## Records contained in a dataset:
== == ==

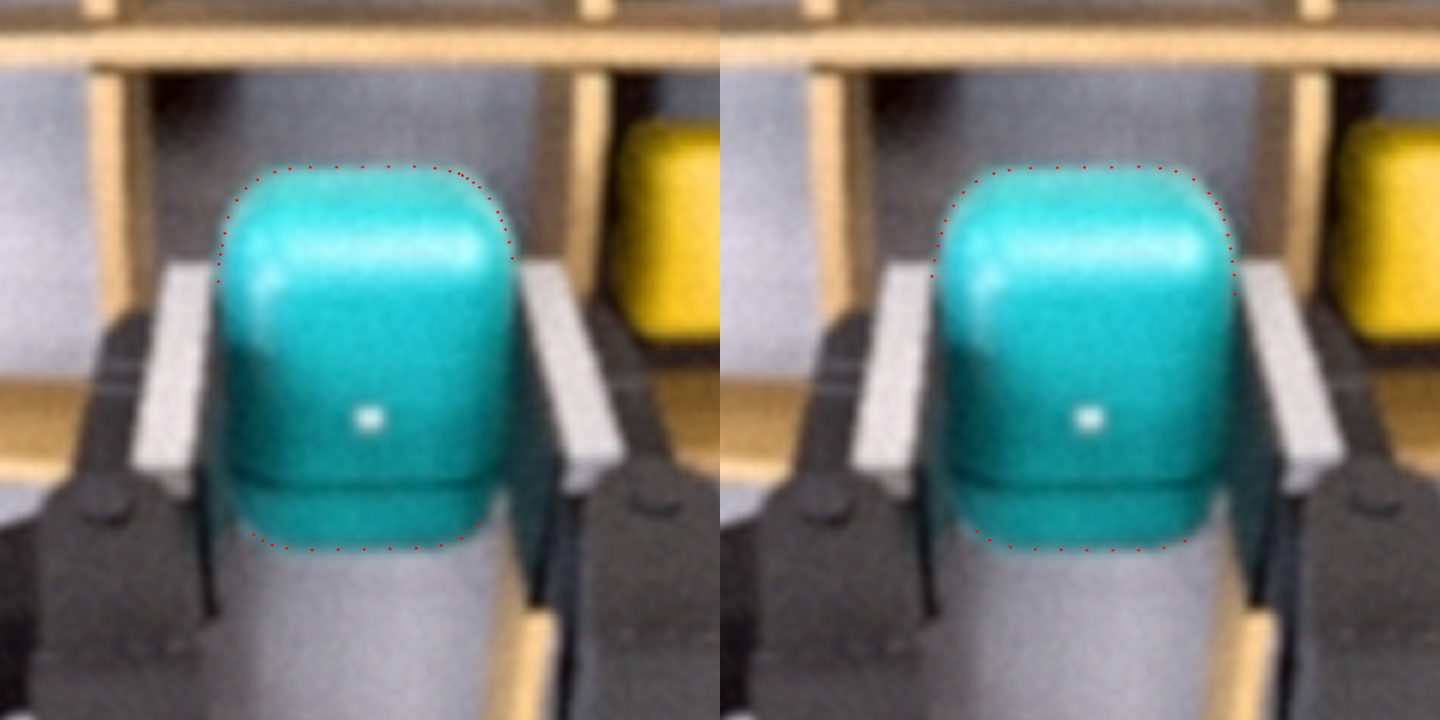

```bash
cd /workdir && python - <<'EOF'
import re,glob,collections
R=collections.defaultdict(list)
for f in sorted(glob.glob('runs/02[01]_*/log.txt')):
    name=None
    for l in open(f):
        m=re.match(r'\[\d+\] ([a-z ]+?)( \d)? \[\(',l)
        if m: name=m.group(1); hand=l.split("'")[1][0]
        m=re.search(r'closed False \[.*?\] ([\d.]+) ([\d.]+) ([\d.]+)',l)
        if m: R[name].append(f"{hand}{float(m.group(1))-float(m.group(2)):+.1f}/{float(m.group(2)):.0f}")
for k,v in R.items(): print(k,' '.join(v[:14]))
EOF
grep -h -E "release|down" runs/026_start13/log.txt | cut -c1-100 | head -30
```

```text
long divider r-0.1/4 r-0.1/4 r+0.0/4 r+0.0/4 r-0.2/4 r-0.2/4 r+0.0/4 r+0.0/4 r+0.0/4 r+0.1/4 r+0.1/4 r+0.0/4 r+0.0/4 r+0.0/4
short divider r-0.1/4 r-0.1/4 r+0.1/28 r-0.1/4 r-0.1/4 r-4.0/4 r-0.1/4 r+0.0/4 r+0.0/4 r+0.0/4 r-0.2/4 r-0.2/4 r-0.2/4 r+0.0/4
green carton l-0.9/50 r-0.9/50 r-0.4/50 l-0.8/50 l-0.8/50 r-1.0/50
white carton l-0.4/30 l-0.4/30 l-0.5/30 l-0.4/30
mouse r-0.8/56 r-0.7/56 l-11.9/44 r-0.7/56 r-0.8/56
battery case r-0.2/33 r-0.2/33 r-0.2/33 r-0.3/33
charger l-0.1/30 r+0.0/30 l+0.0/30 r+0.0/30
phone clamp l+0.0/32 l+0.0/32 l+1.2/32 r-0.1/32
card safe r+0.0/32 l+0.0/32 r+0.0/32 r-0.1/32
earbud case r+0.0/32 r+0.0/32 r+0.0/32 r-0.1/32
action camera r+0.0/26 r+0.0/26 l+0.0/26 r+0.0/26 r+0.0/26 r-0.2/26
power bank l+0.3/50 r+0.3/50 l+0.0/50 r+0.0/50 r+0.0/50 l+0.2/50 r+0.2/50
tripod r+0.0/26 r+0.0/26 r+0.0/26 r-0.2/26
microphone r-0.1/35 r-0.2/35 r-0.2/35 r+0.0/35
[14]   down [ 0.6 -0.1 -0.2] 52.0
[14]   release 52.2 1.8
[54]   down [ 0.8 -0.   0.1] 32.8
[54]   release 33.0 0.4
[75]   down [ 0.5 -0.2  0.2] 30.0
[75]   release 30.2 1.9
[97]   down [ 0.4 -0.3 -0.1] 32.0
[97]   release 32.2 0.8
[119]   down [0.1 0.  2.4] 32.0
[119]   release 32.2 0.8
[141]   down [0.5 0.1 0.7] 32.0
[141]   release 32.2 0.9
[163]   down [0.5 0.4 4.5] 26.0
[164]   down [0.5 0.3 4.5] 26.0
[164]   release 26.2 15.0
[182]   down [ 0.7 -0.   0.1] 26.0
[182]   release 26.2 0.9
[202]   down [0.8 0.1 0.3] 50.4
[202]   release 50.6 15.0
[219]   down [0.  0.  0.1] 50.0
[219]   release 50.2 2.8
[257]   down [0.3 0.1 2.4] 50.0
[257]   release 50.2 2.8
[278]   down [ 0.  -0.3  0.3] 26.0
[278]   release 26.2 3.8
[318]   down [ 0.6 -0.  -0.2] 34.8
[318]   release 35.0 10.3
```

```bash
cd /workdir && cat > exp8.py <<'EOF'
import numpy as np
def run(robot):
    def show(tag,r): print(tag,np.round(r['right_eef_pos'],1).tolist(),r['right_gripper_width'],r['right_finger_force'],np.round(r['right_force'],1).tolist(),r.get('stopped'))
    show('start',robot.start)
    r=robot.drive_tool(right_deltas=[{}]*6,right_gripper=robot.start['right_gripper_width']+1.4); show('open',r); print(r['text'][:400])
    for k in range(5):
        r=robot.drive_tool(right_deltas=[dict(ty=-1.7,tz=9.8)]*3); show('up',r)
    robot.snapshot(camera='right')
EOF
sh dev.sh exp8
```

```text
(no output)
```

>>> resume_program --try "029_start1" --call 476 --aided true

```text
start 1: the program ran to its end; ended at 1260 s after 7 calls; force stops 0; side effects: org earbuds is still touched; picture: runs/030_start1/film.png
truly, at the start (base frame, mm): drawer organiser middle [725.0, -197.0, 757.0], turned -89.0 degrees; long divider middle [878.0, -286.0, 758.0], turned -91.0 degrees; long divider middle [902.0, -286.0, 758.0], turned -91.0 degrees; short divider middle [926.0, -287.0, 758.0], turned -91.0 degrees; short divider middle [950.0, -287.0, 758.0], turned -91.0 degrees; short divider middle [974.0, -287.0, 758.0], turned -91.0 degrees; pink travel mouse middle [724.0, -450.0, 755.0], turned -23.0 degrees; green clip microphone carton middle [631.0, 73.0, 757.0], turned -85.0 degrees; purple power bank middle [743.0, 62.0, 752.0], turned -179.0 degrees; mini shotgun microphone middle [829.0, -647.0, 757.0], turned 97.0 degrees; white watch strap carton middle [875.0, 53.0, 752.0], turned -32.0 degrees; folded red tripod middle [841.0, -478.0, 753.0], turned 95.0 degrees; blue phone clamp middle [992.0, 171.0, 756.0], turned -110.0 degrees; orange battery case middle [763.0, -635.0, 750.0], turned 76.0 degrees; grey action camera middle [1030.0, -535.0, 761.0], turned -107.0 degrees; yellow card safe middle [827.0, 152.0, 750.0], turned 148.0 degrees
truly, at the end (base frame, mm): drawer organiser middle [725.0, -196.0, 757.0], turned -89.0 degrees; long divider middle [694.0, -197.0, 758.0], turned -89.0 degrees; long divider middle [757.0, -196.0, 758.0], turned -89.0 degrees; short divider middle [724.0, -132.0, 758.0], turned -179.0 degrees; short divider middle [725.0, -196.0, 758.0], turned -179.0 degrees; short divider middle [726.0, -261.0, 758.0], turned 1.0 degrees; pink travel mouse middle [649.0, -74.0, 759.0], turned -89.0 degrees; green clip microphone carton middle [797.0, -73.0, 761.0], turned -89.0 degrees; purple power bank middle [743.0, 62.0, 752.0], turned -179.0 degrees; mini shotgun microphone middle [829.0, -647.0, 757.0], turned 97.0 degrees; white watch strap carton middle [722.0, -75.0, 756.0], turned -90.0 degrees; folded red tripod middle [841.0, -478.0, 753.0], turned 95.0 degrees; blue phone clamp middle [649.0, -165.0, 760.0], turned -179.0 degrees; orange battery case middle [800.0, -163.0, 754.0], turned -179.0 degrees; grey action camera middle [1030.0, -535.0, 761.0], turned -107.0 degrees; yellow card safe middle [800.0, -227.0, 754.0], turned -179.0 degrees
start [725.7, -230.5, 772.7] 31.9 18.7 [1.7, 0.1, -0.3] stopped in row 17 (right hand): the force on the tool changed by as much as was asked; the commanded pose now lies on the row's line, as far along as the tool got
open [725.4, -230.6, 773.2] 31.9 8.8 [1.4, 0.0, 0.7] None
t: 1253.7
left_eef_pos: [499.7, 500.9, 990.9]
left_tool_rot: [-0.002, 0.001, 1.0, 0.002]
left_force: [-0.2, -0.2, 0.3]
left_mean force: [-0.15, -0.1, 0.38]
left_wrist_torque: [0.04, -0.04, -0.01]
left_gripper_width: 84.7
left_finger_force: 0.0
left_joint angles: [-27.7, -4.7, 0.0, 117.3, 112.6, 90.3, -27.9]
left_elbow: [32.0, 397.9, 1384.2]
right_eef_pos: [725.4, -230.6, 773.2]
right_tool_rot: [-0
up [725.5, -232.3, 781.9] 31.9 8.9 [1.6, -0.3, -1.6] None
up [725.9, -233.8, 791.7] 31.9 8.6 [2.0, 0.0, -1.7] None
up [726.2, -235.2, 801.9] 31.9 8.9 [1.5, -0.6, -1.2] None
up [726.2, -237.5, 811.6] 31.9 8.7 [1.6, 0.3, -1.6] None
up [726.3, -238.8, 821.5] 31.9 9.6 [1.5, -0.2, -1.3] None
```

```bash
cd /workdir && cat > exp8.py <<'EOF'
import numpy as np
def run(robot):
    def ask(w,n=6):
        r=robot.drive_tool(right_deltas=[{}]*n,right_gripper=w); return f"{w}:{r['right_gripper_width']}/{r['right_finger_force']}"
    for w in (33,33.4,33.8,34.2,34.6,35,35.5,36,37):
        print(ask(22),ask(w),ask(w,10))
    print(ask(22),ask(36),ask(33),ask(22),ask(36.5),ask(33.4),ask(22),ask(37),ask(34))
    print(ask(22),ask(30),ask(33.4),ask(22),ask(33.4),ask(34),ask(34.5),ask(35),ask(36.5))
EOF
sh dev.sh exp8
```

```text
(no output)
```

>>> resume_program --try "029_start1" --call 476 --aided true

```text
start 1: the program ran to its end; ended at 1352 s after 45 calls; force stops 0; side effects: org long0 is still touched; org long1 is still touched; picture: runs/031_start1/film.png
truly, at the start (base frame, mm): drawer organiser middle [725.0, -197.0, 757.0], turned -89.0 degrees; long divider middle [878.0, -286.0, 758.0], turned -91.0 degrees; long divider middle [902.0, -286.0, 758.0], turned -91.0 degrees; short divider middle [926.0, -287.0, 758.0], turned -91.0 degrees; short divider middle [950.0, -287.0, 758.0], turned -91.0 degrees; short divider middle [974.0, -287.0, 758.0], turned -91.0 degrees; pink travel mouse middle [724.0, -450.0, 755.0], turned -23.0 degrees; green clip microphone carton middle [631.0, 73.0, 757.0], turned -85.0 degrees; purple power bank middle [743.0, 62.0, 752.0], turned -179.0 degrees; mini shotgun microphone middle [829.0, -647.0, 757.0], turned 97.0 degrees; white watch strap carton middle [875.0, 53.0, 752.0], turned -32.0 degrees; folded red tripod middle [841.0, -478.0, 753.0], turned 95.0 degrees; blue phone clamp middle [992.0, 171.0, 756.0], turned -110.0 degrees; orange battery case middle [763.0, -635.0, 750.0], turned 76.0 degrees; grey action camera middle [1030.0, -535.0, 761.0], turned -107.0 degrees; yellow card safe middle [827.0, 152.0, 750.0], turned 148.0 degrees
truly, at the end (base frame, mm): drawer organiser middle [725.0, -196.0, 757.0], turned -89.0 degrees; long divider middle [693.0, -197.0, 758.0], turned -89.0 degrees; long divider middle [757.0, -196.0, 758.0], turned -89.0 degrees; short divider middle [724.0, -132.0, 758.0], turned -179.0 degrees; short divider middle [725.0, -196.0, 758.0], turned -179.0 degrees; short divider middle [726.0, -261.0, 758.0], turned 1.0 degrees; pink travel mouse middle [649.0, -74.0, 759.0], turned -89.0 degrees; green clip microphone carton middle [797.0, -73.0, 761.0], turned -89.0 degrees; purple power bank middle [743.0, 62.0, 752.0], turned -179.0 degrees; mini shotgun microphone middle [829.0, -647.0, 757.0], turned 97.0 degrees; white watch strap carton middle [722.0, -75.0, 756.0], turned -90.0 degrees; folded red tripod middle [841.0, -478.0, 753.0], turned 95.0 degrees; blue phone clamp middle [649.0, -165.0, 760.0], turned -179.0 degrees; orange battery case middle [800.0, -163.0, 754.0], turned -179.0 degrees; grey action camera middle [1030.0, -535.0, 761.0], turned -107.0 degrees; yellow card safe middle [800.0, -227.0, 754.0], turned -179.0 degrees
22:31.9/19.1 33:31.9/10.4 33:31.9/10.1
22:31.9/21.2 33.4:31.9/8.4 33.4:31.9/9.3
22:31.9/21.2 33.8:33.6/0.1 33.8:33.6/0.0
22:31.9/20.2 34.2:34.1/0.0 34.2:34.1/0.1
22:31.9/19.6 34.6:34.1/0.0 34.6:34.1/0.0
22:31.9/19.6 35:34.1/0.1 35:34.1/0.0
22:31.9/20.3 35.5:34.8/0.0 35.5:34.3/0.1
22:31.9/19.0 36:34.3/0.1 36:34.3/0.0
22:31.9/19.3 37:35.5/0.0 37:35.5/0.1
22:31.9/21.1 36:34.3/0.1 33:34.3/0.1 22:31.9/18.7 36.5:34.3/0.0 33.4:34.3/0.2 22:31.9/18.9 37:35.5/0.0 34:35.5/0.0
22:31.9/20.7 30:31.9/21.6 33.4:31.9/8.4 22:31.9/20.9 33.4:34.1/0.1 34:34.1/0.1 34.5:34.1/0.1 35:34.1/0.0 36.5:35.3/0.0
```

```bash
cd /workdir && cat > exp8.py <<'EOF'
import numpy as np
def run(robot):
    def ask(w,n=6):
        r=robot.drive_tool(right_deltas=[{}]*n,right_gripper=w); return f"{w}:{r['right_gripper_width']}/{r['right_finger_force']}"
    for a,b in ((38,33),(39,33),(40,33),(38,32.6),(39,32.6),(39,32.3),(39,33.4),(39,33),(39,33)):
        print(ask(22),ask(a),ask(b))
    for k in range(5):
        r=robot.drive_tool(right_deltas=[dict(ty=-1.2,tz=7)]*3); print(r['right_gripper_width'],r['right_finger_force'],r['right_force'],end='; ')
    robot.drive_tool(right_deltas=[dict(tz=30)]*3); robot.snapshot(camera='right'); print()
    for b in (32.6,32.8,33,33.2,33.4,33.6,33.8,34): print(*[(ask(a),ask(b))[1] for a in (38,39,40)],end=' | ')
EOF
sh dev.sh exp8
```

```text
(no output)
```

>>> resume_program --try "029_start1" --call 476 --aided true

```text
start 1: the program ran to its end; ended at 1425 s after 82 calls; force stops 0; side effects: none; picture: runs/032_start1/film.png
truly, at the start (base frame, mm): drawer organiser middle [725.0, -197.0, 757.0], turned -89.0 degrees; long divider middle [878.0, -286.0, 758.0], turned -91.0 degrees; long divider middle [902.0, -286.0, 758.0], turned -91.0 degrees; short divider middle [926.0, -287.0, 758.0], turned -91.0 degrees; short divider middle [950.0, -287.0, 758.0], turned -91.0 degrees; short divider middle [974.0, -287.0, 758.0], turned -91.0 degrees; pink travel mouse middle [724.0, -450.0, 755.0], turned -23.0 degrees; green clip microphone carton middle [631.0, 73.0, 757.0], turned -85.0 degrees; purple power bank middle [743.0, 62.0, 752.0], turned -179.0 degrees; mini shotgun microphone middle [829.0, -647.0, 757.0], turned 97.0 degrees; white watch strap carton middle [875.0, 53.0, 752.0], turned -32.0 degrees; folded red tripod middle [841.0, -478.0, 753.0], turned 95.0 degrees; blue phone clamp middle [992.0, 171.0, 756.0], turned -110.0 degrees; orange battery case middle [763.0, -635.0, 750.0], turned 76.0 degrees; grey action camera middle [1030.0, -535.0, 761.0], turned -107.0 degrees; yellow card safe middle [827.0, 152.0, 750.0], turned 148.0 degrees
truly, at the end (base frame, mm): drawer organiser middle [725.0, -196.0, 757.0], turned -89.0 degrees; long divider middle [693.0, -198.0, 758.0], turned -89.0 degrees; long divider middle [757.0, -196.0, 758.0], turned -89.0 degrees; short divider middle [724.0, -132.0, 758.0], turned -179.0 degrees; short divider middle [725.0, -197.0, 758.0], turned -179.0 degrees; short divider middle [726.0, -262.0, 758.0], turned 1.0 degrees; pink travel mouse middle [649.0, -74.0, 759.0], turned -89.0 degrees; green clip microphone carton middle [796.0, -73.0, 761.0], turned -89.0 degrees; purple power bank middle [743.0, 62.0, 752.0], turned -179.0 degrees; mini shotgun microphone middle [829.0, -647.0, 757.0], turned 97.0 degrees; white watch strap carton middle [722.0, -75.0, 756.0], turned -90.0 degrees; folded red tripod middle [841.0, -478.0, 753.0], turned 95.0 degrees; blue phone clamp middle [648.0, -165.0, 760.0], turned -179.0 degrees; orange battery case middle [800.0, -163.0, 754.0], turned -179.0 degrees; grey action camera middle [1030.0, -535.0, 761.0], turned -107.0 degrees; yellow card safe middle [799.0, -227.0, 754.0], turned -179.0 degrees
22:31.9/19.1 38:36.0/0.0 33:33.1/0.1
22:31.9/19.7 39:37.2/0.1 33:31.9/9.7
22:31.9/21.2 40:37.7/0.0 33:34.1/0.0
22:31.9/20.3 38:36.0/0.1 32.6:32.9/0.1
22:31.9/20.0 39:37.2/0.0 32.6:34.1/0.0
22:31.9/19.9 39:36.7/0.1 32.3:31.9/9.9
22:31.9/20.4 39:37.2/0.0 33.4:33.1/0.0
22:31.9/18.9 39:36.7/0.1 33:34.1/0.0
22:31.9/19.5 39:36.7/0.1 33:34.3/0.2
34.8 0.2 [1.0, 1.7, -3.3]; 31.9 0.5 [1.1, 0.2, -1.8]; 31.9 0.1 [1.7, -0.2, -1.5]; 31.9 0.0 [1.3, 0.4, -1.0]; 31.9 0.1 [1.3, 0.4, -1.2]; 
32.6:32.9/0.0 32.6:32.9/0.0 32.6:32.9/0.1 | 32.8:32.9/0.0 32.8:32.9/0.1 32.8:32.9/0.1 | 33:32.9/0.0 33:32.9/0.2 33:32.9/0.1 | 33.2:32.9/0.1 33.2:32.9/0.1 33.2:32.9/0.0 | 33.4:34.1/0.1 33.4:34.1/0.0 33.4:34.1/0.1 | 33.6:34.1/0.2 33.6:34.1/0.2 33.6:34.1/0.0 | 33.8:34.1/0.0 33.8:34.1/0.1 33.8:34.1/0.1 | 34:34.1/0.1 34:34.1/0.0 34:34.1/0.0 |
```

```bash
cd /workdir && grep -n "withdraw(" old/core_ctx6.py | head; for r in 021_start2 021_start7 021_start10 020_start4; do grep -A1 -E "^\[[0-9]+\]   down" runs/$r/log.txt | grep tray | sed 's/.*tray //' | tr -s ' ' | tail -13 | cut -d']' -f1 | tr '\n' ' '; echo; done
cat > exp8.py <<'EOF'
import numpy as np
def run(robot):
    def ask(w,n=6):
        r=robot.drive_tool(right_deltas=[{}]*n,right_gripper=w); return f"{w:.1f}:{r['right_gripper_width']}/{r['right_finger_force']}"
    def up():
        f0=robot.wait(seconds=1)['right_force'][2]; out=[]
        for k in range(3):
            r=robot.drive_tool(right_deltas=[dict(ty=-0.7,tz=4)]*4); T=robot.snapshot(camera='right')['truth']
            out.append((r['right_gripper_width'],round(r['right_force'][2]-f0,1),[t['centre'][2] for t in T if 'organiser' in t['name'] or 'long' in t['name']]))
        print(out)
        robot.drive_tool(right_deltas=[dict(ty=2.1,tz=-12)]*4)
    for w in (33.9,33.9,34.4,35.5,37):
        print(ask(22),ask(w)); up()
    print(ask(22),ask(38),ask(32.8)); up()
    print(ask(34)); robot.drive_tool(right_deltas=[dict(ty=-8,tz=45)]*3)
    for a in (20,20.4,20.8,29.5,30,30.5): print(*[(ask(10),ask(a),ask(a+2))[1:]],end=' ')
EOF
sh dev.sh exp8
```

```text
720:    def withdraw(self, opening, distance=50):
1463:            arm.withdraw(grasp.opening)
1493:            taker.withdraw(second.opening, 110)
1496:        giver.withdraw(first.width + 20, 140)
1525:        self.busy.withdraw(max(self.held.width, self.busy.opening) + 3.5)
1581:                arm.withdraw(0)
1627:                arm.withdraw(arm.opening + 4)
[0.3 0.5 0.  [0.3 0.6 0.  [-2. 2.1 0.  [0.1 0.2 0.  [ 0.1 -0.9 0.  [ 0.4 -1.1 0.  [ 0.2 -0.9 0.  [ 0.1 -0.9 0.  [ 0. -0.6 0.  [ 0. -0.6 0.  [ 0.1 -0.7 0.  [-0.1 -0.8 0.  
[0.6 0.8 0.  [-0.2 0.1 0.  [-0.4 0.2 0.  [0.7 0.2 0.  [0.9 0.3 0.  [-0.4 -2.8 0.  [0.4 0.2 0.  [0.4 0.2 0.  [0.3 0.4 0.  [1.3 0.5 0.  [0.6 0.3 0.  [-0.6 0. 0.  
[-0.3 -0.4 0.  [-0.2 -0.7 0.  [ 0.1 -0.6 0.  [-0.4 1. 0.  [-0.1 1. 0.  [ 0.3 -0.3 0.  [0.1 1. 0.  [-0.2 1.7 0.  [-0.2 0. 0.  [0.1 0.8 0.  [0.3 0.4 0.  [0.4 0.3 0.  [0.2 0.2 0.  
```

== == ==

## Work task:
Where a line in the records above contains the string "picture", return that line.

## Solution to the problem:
start 1: the program ran to its end; ended at 1260 s after 7 calls; force stops 0; side effects: org earbuds is still touched; picture: runs/030_start1/film.png
start 1: the program ran to its end; ended at 1352 s after 45 calls; force stops 0; side effects: org long0 is still touched; org long1 is still touched; picture: runs/031_start1/film.png
start 1: the program ran to its end; ended at 1425 s after 82 calls; force stops 0; side effects: none; picture: runs/032_start1/film.png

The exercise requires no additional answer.